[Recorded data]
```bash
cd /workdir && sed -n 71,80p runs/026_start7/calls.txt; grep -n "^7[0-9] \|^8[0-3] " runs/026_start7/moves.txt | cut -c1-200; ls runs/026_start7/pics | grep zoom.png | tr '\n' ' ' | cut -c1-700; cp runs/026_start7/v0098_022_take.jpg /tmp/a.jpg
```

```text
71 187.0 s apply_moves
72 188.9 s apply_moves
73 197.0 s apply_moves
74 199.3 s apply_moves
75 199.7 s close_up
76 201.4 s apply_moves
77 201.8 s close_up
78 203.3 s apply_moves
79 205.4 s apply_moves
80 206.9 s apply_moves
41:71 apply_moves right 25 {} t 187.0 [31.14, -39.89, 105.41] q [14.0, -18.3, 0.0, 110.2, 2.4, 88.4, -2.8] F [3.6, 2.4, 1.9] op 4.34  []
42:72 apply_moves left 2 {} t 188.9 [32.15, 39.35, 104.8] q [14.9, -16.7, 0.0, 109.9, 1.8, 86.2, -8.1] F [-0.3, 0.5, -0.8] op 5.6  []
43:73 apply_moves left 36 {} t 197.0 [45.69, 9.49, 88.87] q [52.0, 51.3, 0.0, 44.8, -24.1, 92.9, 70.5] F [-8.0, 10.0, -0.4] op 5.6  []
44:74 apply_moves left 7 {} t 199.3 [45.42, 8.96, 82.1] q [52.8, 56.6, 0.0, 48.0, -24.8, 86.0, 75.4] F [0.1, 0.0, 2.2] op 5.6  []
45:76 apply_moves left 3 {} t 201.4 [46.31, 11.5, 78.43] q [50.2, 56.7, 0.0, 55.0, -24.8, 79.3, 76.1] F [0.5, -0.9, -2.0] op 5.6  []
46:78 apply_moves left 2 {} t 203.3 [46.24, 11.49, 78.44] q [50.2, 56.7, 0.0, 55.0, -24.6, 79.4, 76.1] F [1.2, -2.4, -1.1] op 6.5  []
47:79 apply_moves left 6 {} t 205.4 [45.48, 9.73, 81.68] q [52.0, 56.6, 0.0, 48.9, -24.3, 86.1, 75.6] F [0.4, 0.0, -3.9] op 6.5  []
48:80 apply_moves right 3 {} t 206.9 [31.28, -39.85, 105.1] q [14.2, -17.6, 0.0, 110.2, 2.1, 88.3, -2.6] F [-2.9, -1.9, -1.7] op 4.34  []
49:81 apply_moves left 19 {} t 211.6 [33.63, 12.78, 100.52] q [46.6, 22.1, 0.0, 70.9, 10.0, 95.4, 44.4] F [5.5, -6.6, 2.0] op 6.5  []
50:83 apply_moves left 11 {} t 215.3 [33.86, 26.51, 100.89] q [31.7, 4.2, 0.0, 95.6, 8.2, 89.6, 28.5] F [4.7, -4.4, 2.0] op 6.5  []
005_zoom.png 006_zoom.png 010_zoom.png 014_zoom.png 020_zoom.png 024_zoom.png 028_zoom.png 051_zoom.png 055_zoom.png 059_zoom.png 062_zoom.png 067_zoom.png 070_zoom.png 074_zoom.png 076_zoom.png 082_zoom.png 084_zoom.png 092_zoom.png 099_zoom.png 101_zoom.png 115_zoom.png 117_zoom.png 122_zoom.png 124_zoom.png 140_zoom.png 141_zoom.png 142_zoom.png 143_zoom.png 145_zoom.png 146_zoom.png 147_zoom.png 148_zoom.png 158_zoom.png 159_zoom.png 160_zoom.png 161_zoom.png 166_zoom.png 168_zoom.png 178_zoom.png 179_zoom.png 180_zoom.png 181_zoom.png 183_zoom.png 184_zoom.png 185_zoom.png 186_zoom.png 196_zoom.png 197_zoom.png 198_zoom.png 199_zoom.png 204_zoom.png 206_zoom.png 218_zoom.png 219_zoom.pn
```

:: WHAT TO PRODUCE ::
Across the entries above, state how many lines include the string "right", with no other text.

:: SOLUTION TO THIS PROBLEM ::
2